News / Nasional
Kamis, 25 Juni 2026 | 14:24 WIB
Menteri Kesehatan (Menkes) Budi Gunadi Sadikin mengungkapkan adanya ketimpangan pendapatan yang sangat mencolok di kalangan tenaga medis di Indonesia saat rapat bersama Komisi IX DPR RI di Komplek Parlemen, Senayan, Jakarta, Kamis (25/6/2026).
Baca 10 detik
  • Menkes Budi Gunadi Sadikin mengungkapkan adanya ketimpangan pendapatan tenaga medis yang mencapai ribuan kali lipat dalam rapat bersama DPR, Kamis (25/6/2026).
  • Data menunjukkan perbedaan tunjangan spesialis di berbagai daerah sangat mencolok, contohnya antara Kabupaten Bone dengan wilayah Mahakam Ulu.
  • Kemenkes berencana berkoordinasi dengan instansi terkait untuk membenahi sistem penggajian serta hambatan Surat Izin Praktik bagi dokter muda.

Suara.com - Menteri Kesehatan (Menkes) Budi Gunadi Sadikin mengungkapkan adanya ketimpangan pendapatan yang sangat mencolok di kalangan tenaga medis di Indonesia. Bahkan gap penghasilan antar-dokter disebut bisa mencapai ribuan kali lipat.

Hal itu disampaikannya Budi dalam Rapat Kerja bersama Komisi IX DPR RI di Komplek Parlemen, Senayan, Jakarta, Kamis (25/6/2026).

Ia menjelaskan, bahwa variasi besaran penghasilan ini menjadi salah satu masalah utama yang perlu segera ditata. Menurutnya, distribusi pendapatan yang tidak merata ini memicu keluhan, terutama dari tenaga medis yang berada di level bawah.

"Variasi besaran penghasilan yang jauh berbeda, jauh sekali. Saya nggak enak menyampaikan di Jakarta sendiri pasti bapak/ibu tahulah," kata Budi dalam rapat.

"Ada yang dapatnya sebulan miliaran, ada yang dapatnya sebulan ya, kita sering dengar itu seperti tukang parkir yang ratusan ribu. Ini adalah salah satu bidang di mana gap-nya tinggi sekali. Mungkin bisa ribuan kali antara yang paling atas dan paling bawah," sambungnya.

Ia memaparkan sejumlah data nyata terkait ketimpangan tunjangan dokter spesialis dan dokter gigi di berbagai daerah.

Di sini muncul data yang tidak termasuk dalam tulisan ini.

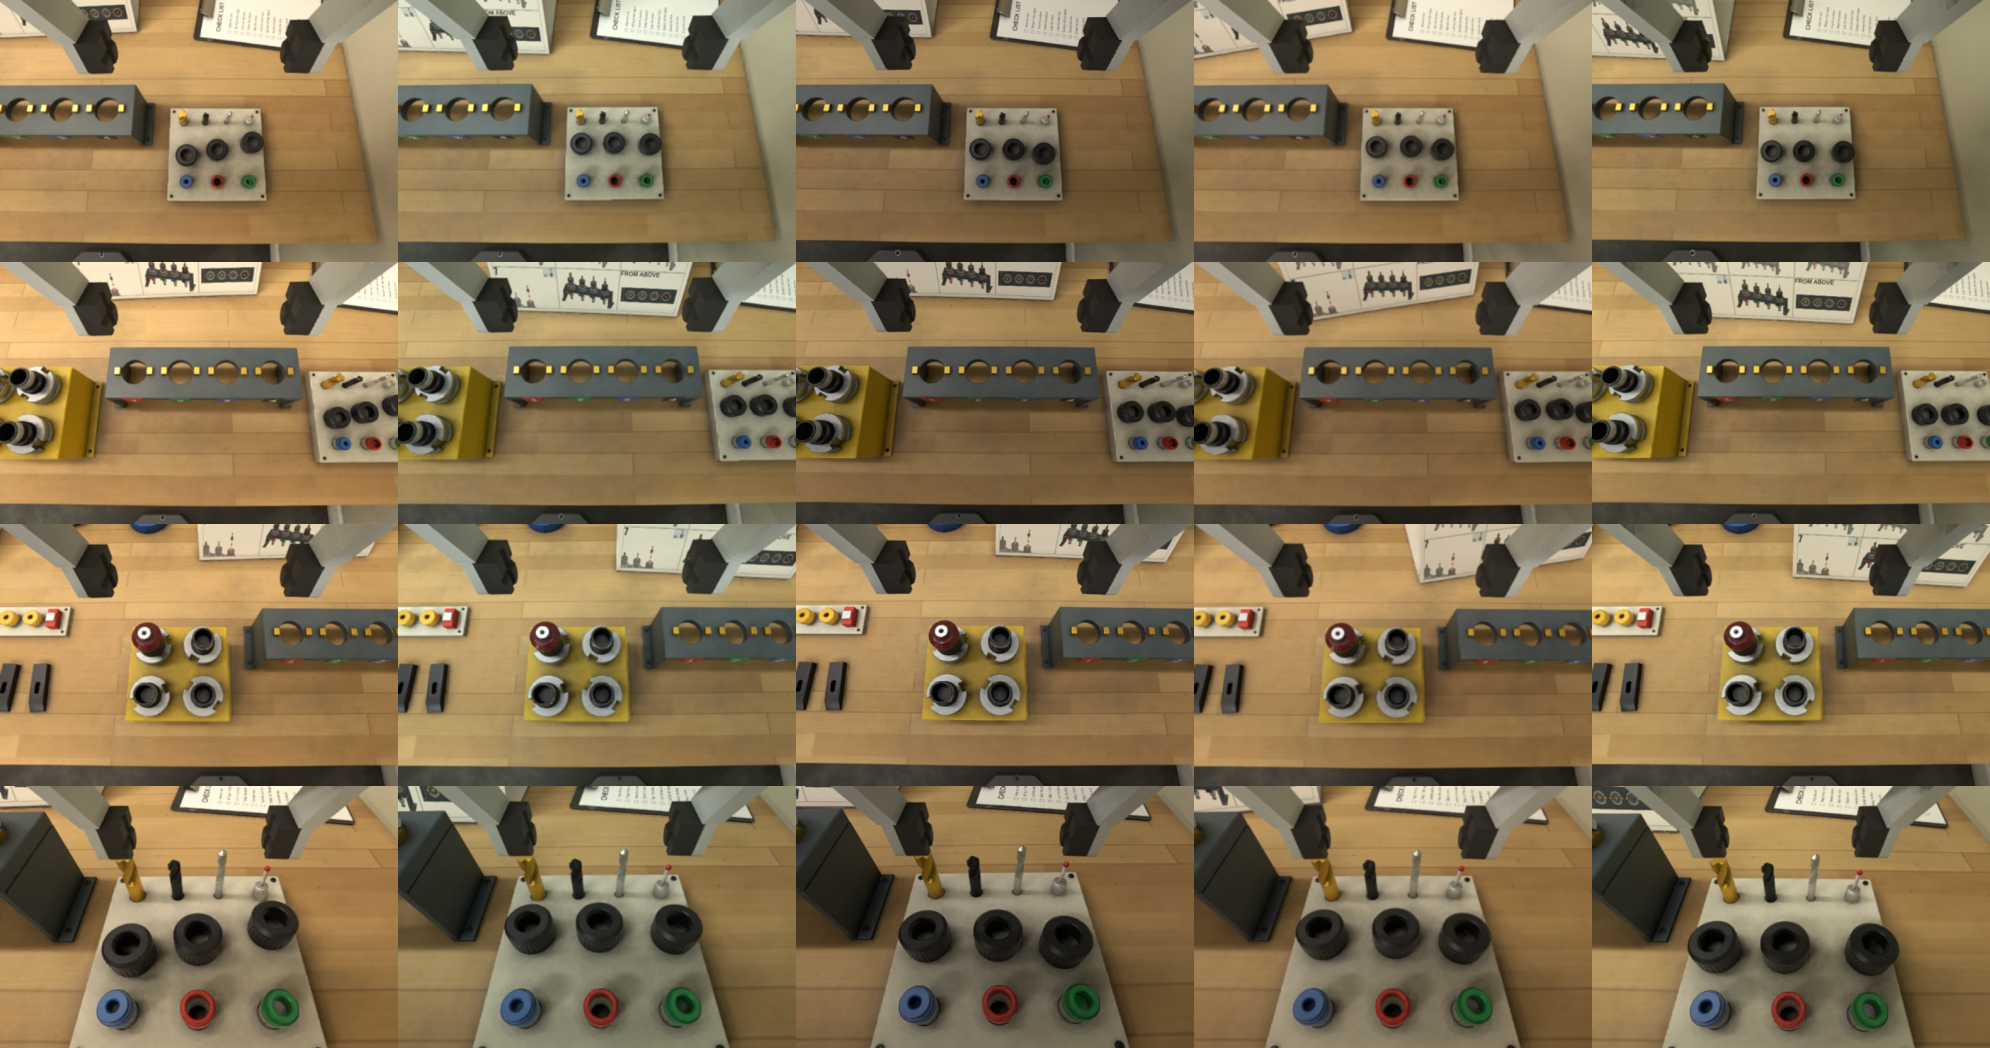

Budi mencontohkan, tunjangan dokter spesialis di Kabupaten Bone hanya sebesar Rp3 juta, sementara di Mahakam Ulu bisa mencapai Rp80 juta.

Kesenjangan serupa juga ditemukan pada profesi dokter gigi.

Di Indragiri, Riau, kata Budi, tunjangan dokter gigi tercatat hanya Rp1 juta, sangat jauh jika dibandingkan dengan di Cianjur, Jawa Barat, yang mencapai Rp30 juta.

Baca Juga: Safari Politik DPR untuk Revisi UU Pemilu Bergulir, Putusan MK dan Ambang Batas Disorot

"Saya menyadari, teman-teman dokter spesialis yang lulusannya sama pasti akan sedih melihat gap ini. Kok teman saya di sana bisa dapat Rp80 juta, saya Rp3 juta," ungkapnya.

Ilustrasi belajar di Fakultas kedokteran UNS. [Dok Suara.com/AI]

Selain masalah besaran tunjangan, Menkes juga menyoroti hambatan bagi dokter muda untuk masuk ke rumah sakit akibat sistem Surat Izin Praktik (SIP) yang didominasi oleh dokter senior.

Ia mengungkapkan ada fenomena di mana seorang dokter menggunakan kuota tiga SIP-nya secara penuh, namun secara faktual tidak bekerja secara maksimal di rumah sakit tersebut. Hal ini menutup peluang bagi dokter muda yang ingin mengabdi.

"Padahal dokter yang lama itu mungkin kerjanya enggak penuh, dan itu mendapatkan penghasilan mungkin 3.000 kali lipat dibandingkan dokter baru," beber Budi.

Budi mengakui kewenangan untuk membenahi sistem penggajian dan distribusi tenaga medis ini tidak sepenuhnya berada di bawah Kementerian Kesehatan.

Oleh karena itu, pihaknya tengah menjalin koordinasi intensif dengan kementerian terkait lainnya.

"Itu sebabnya kami perlu berkoordinasi dengan teman-teman Menpan (Kementerian PANRB) dan Mendagri, karena tidak semuanya wewenangnya ada di Kementerian Kesehatan," jelasnya.